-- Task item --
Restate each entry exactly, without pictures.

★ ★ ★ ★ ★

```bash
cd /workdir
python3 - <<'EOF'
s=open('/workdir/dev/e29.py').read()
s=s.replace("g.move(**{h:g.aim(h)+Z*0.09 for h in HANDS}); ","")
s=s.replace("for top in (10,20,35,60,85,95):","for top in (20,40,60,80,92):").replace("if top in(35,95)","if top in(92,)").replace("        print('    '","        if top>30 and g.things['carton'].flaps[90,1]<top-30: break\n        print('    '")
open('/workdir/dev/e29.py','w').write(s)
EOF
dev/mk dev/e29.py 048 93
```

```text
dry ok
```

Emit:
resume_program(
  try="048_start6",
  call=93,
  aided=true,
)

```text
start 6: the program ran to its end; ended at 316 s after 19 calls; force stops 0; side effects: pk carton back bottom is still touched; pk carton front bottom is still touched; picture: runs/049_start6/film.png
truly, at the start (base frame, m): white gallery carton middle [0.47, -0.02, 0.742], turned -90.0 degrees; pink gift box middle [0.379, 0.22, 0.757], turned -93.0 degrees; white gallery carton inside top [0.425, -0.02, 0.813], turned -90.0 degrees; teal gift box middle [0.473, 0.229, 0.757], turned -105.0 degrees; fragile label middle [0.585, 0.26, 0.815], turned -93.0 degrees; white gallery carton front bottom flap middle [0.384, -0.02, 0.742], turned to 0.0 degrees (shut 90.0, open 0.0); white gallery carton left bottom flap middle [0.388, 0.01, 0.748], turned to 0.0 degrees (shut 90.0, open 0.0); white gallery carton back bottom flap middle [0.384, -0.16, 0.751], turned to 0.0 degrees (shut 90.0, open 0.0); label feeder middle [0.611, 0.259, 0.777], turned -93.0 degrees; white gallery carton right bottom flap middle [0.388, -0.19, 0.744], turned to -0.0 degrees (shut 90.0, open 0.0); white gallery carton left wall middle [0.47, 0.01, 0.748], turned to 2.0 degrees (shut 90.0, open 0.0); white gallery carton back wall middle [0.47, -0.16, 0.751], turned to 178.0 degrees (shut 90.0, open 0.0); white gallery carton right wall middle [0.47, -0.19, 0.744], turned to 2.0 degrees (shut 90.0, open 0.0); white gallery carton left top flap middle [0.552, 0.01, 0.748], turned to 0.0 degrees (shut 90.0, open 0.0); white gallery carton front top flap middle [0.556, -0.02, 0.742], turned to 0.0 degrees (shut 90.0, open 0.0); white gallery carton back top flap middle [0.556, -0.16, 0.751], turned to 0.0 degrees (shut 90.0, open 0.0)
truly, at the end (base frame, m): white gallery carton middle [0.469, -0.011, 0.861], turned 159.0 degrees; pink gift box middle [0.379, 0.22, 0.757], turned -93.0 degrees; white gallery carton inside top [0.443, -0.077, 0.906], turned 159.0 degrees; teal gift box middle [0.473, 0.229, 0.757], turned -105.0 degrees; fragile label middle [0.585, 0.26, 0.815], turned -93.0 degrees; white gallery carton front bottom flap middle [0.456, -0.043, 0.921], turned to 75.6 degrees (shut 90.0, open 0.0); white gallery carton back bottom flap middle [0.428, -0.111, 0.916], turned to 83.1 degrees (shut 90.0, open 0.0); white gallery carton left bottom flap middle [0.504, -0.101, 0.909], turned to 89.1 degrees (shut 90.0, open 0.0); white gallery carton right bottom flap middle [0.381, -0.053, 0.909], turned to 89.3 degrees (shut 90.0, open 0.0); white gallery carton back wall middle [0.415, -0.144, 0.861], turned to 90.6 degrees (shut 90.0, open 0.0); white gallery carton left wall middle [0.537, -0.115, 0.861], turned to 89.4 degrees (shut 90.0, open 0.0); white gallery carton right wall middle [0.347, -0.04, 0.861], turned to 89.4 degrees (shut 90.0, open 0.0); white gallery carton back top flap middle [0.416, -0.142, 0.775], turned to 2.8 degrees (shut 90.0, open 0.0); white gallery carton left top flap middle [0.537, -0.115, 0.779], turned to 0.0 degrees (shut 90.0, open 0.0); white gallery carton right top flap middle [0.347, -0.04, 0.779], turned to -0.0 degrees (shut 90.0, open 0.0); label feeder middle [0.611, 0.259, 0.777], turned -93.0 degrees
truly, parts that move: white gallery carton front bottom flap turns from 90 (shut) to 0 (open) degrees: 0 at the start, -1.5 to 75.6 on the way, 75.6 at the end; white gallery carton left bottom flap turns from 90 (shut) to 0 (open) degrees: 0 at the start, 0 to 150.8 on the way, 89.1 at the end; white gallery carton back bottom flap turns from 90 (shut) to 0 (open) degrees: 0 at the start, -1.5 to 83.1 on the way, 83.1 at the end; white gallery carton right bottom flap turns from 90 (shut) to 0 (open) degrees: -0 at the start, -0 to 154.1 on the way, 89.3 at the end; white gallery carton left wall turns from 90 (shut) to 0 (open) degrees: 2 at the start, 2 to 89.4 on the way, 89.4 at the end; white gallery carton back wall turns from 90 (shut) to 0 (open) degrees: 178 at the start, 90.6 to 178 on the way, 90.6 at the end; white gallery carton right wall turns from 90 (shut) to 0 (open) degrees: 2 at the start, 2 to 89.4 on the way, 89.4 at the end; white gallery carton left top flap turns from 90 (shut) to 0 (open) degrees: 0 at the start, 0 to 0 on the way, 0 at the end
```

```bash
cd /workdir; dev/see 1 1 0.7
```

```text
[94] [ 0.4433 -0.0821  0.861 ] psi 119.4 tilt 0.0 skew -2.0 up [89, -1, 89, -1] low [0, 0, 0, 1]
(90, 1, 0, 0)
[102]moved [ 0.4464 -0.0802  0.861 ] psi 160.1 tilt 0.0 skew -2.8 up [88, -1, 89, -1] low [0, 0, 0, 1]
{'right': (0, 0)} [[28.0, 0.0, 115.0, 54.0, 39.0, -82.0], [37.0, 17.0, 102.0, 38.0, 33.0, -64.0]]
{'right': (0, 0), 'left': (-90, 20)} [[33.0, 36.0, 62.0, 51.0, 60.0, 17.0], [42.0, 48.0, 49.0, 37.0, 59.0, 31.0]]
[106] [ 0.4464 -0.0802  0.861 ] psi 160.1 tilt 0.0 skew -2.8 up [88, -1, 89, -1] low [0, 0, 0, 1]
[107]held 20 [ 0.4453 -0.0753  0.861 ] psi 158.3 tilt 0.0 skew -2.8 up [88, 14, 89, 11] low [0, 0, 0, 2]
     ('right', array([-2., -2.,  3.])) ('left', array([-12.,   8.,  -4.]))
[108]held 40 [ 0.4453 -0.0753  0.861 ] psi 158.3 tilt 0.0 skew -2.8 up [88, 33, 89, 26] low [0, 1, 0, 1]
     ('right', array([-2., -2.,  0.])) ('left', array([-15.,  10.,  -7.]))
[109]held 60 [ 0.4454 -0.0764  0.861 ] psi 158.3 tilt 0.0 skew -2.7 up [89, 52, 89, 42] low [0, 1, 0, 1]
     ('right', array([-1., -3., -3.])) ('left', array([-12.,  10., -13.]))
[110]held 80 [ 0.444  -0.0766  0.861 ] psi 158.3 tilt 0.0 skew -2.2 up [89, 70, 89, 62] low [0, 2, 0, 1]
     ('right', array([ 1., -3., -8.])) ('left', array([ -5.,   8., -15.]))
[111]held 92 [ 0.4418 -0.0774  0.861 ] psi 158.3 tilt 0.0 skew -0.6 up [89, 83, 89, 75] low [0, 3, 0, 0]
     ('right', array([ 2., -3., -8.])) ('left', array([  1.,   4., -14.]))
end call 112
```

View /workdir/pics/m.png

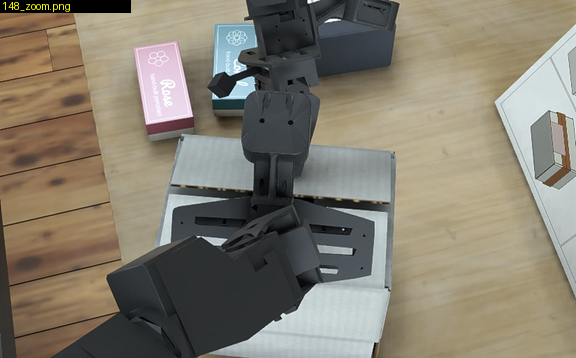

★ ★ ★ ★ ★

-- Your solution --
```bash
cd /workdir
python3 - <<'EOF'
s=open('/workdir/dev/e29.py').read()
s=s.replace("g.move(**{h:g.aim(h)+Z*0.09 for h in HANDS}); ","")
s=s.replace("for top in (10,20,35,60,85,95):","for top in (20,40,60,80,92):").replace("if top in(35,95)","if top in(92,)").replace("        print('    '","        if top>30 and g.things['carton'].flaps[90,1]<top-30: break\n        print('    '")
open('/workdir/dev/e29.py','w').write(s)
EOF
dev/mk dev/e29.py 048 93
```

```text
dry ok
```

Emit:
resume_program(
  try="048_start6",
  call=93,
  aided=true,
)

```text
start 6: the program ran to its end; ended at 316 s after 19 calls; force stops 0; side effects: pk carton back bottom is still touched; pk carton front bottom is still touched; picture: runs/049_start6/film.png
truly, at the start (base frame, m): white gallery carton middle [0.47, -0.02, 0.742], turned -90.0 degrees; pink gift box middle [0.379, 0.22, 0.757], turned -93.0 degrees; white gallery carton inside top [0.425, -0.02, 0.813], turned -90.0 degrees; teal gift box middle [0.473, 0.229, 0.757], turned -105.0 degrees; fragile label middle [0.585, 0.26, 0.815], turned -93.0 degrees; white gallery carton front bottom flap middle [0.384, -0.02, 0.742], turned to 0.0 degrees (shut 90.0, open 0.0); white gallery carton left bottom flap middle [0.388, 0.01, 0.748], turned to 0.0 degrees (shut 90.0, open 0.0); white gallery carton back bottom flap middle [0.384, -0.16, 0.751], turned to 0.0 degrees (shut 90.0, open 0.0); label feeder middle [0.611, 0.259, 0.777], turned -93.0 degrees; white gallery carton right bottom flap middle [0.388, -0.19, 0.744], turned to -0.0 degrees (shut 90.0, open 0.0); white gallery carton left wall middle [0.47, 0.01, 0.748], turned to 2.0 degrees (shut 90.0, open 0.0); white gallery carton back wall middle [0.47, -0.16, 0.751], turned to 178.0 degrees (shut 90.0, open 0.0); white gallery carton right wall middle [0.47, -0.19, 0.744], turned to 2.0 degrees (shut 90.0, open 0.0); white gallery carton left top flap middle [0.552, 0.01, 0.748], turned to 0.0 degrees (shut 90.0, open 0.0); white gallery carton front top flap middle [0.556, -0.02, 0.742], turned to 0.0 degrees (shut 90.0, open 0.0); white gallery carton back top flap middle [0.556, -0.16, 0.751], turned to 0.0 degrees (shut 90.0, open 0.0)
truly, at the end (base frame, m): white gallery carton middle [0.469, -0.011, 0.861], turned 159.0 degrees; pink gift box middle [0.379, 0.22, 0.757], turned -93.0 degrees; white gallery carton inside top [0.443, -0.077, 0.906], turned 159.0 degrees; teal gift box middle [0.473, 0.229, 0.757], turned -105.0 degrees; fragile label middle [0.585, 0.26, 0.815], turned -93.0 degrees; white gallery carton front bottom flap middle [0.456, -0.043, 0.921], turned to 75.6 degrees (shut 90.0, open 0.0); white gallery carton back bottom flap middle [0.428, -0.111, 0.916], turned to 83.1 degrees (shut 90.0, open 0.0); white gallery carton left bottom flap middle [0.504, -0.101, 0.909], turned to 89.1 degrees (shut 90.0, open 0.0); white gallery carton right bottom flap middle [0.381, -0.053, 0.909], turned to 89.3 degrees (shut 90.0, open 0.0); white gallery carton back wall middle [0.415, -0.144, 0.861], turned to 90.6 degrees (shut 90.0, open 0.0); white gallery carton left wall middle [0.537, -0.115, 0.861], turned to 89.4 degrees (shut 90.0, open 0.0); white gallery carton right wall middle [0.347, -0.04, 0.861], turned to 89.4 degrees (shut 90.0, open 0.0); white gallery carton back top flap middle [0.416, -0.142, 0.775], turned to 2.8 degrees (shut 90.0, open 0.0); white gallery carton left top flap middle [0.537, -0.115, 0.779], turned to 0.0 degrees (shut 90.0, open 0.0); white gallery carton right top flap middle [0.347, -0.04, 0.779], turned to -0.0 degrees (shut 90.0, open 0.0); label feeder middle [0.611, 0.259, 0.777], turned -93.0 degrees
truly, parts that move: white gallery carton front bottom flap turns from 90 (shut) to 0 (open) degrees: 0 at the start, -1.5 to 75.6 on the way, 75.6 at the end; white gallery carton left bottom flap turns from 90 (shut) to 0 (open) degrees: 0 at the start, 0 to 150.8 on the way, 89.1 at the end; white gallery carton back bottom flap turns from 90 (shut) to 0 (open) degrees: 0 at the start, -1.5 to 83.1 on the way, 83.1 at the end; white gallery carton right bottom flap turns from 90 (shut) to 0 (open) degrees: -0 at the start, -0 to 154.1 on the way, 89.3 at the end; white gallery carton left wall turns from 90 (shut) to 0 (open) degrees: 2 at the start, 2 to 89.4 on the way, 89.4 at the end; white gallery carton back wall turns from 90 (shut) to 0 (open) degrees: 178 at the start, 90.6 to 178 on the way, 90.6 at the end; white gallery carton right wall turns from 90 (shut) to 0 (open) degrees: 2 at the start, 2 to 89.4 on the way, 89.4 at the end; white gallery carton left top flap turns from 90 (shut) to 0 (open) degrees: 0 at the start, 0 to 0 on the way, 0 at the end
```

```bash
cd /workdir; dev/see 1 1 0.7
```

```text
[94] [ 0.4433 -0.0821  0.861 ] psi 119.4 tilt 0.0 skew -2.0 up [89, -1, 89, -1] low [0, 0, 0, 1]
(90, 1, 0, 0)
[102]moved [ 0.4464 -0.0802  0.861 ] psi 160.1 tilt 0.0 skew -2.8 up [88, -1, 89, -1] low [0, 0, 0, 1]
{'right': (0, 0)} [[28.0, 0.0, 115.0, 54.0, 39.0, -82.0], [37.0, 17.0, 102.0, 38.0, 33.0, -64.0]]
{'right': (0, 0), 'left': (-90, 20)} [[33.0, 36.0, 62.0, 51.0, 60.0, 17.0], [42.0, 48.0, 49.0, 37.0, 59.0, 31.0]]
[106] [ 0.4464 -0.0802  0.861 ] psi 160.1 tilt 0.0 skew -2.8 up [88, -1, 89, -1] low [0, 0, 0, 1]
[107]held 20 [ 0.4453 -0.0753  0.861 ] psi 158.3 tilt 0.0 skew -2.8 up [88, 14, 89, 11] low [0, 0, 0, 2]
     ('right', array([-2., -2.,  3.])) ('left', array([-12.,   8.,  -4.]))
[108]held 40 [ 0.4453 -0.0753  0.861 ] psi 158.3 tilt 0.0 skew -2.8 up [88, 33, 89, 26] low [0, 1, 0, 1]
     ('right', array([-2., -2.,  0.])) ('left', array([-15.,  10.,  -7.]))
[109]held 60 [ 0.4454 -0.0764  0.861 ] psi 158.3 tilt 0.0 skew -2.7 up [89, 52, 89, 42] low [0, 1, 0, 1]
     ('right', array([-1., -3., -3.])) ('left', array([-12.,  10., -13.]))
[110]held 80 [ 0.444  -0.0766  0.861 ] psi 158.3 tilt 0.0 skew -2.2 up [89, 70, 89, 62] low [0, 2, 0, 1]
     ('right', array([ 1., -3., -8.])) ('left', array([ -5.,   8., -15.]))
[111]held 92 [ 0.4418 -0.0774  0.861 ] psi 158.3 tilt 0.0 skew -0.6 up [89, 83, 89, 75] low [0, 3, 0, 0]
     ('right', array([ 2., -3., -8.])) ('left', array([  1.,   4., -14.]))
end call 112
```

View /workdir/pics/m.png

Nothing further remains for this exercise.